Converting 0.1 to binary 64 bit double

Question

I want to convert the decimal number 0.1 to binary 64 bit double. So I do it like that:

$$ 0.1_{10} = 0.00011001100110011001100110011001100110011001100110011001100110... \times 2^0 $$

Represent it in the scientific form:

$$ 1.1001100110011001100110011001100110011001100110011001100110... \times 2^{-4} $$

Now 64 bit IEEE754 float allows 52 bits for mantissa, so I need to round the number to 52 bits.

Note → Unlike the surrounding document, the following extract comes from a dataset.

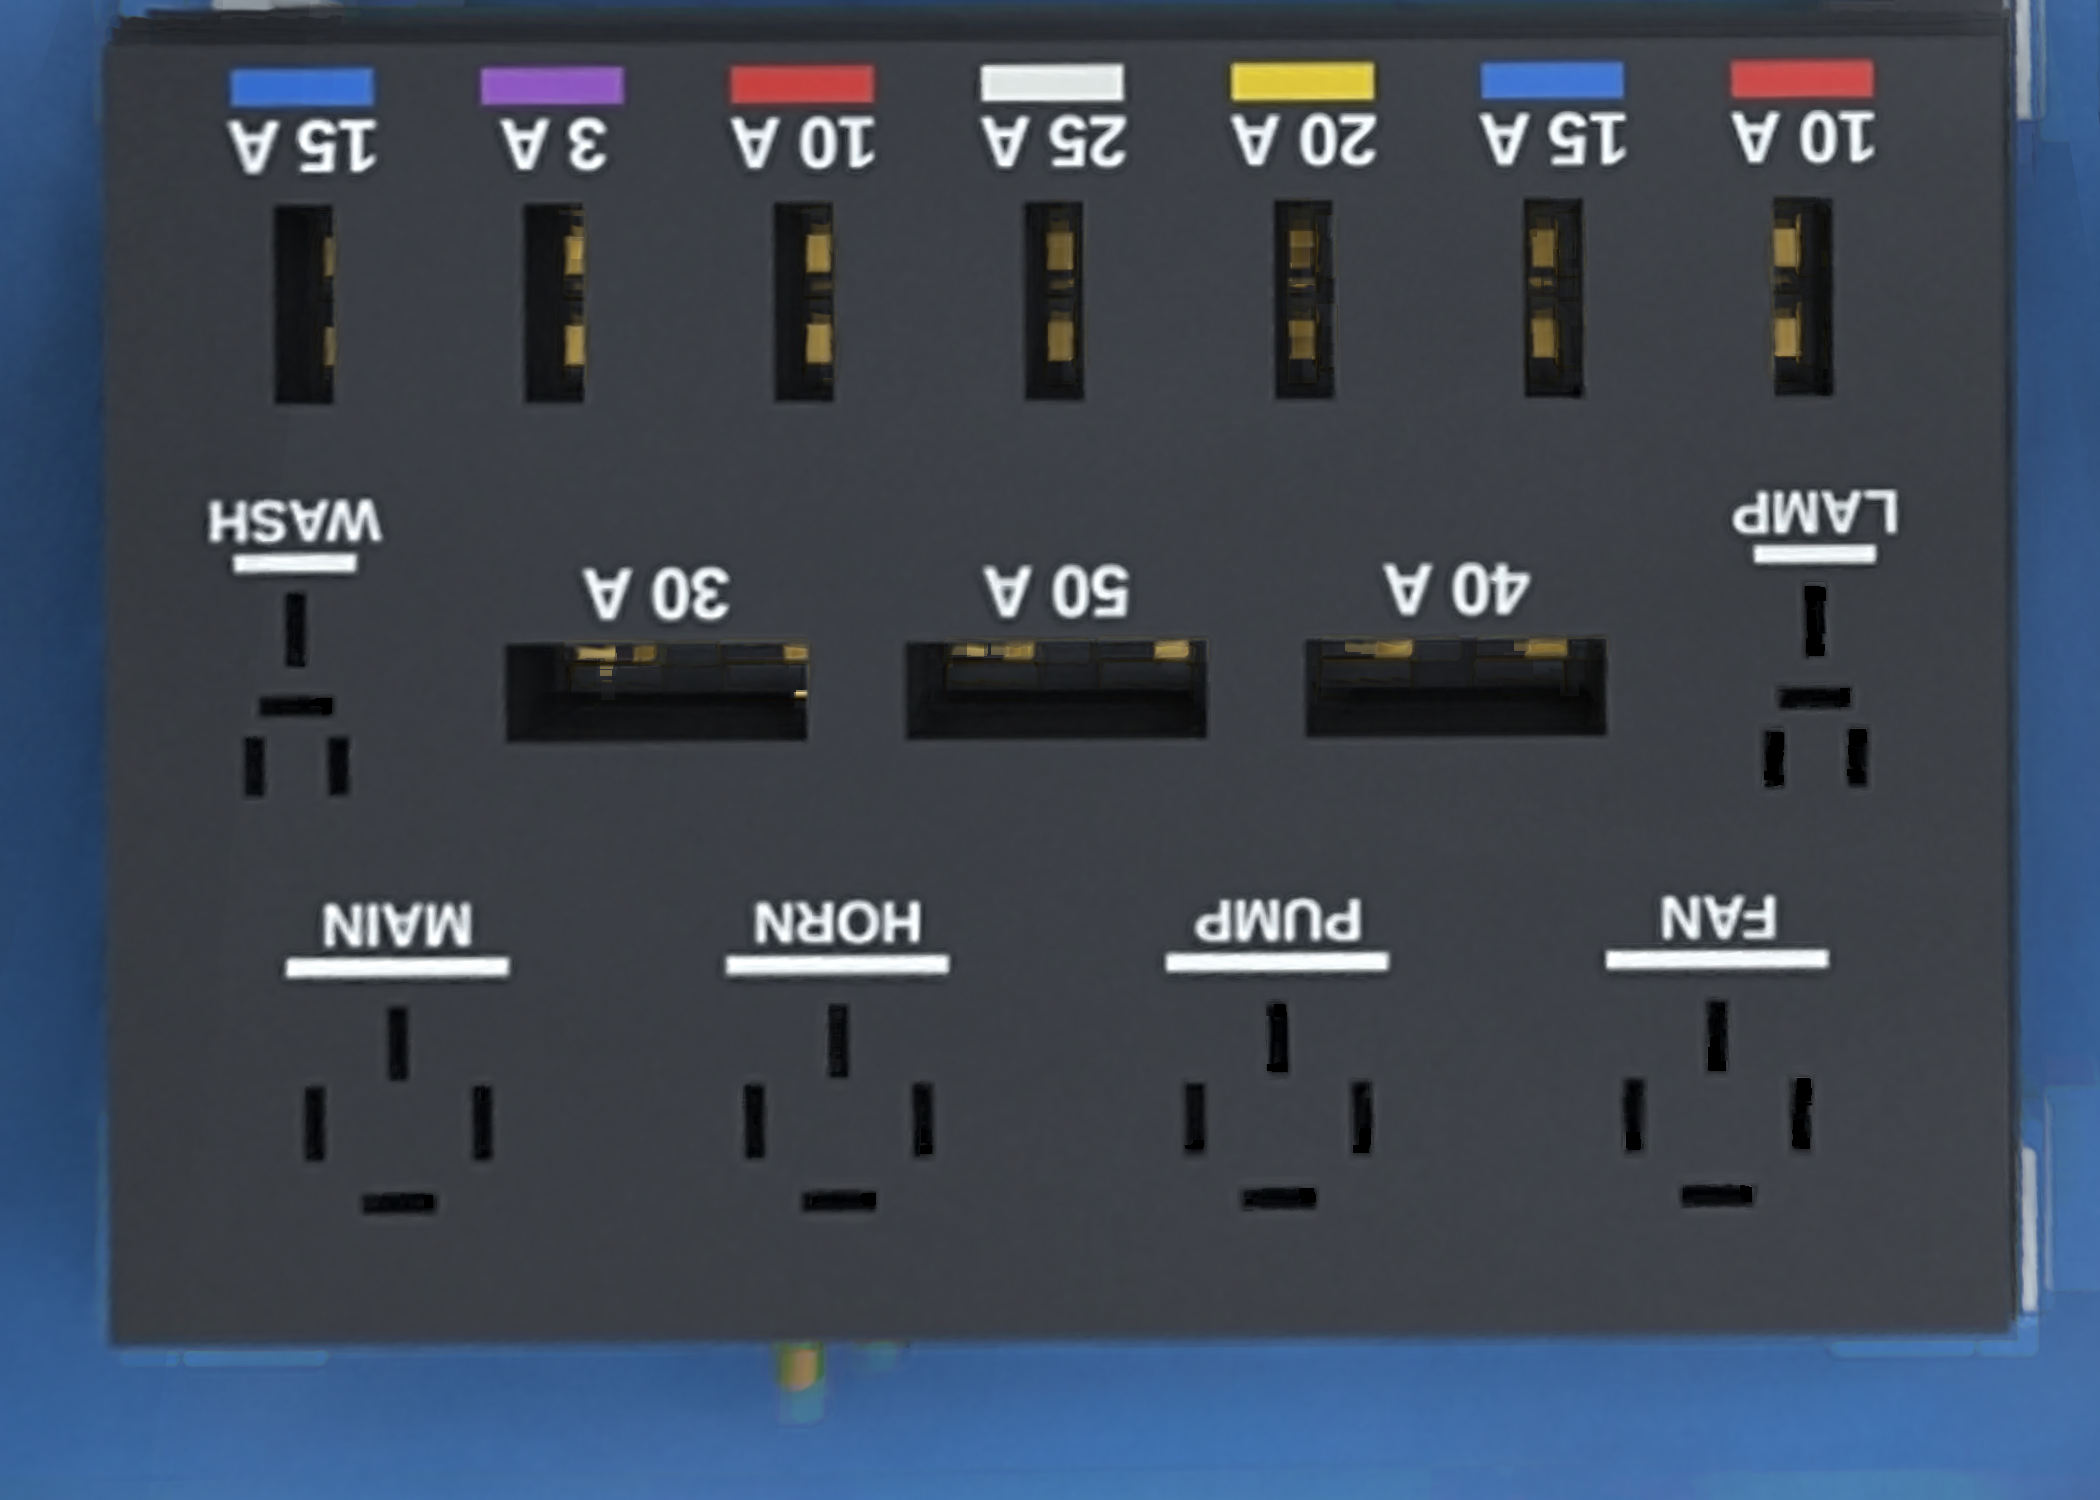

$$ 1.\underbrace{1001100110011001100110011001100110011001100110011001}_{52 bits}100110... \times 2^{-4} $$

So I have to round to either:

smaller number (truncated)

$$ 1.1001100110011001100110011001100110011001100110011001 $$

larger number (original number plus 1)

$$ 1.1001100110011001100110011001100110011001100110011010 $$

Since the 53 bit is 1, I'm rounding up to the larger number. So I have mantissa part ready. Then I'm calculating biased exponent (11 bits for the exponent):

$$ 2^{11-1} -1 = 1023\\ 1023-4=1019\\ 1019_{10} = 1111111011_2 $$

So the final representation should be: $$ \underbrace{0}_{sign}\underbrace{01111111011}_{exponent}\underbrace{1001100110011001100110011001100110011001100110011010}_{mantissa} $$

Is this correct?

Answer 1

Short C code:

double x = 0.1;
long long n = *(long long*)&x;
printf("%llX",n);

Gives 3FB999999999999A, which is equivalent to:

0011 1111 1011 1001 1001 1001 1001 1001 1001 1001 1001 1001 1001 1001 1001 1010

For the record, due to the strict aliasing rule, I cannot recommend this programming method.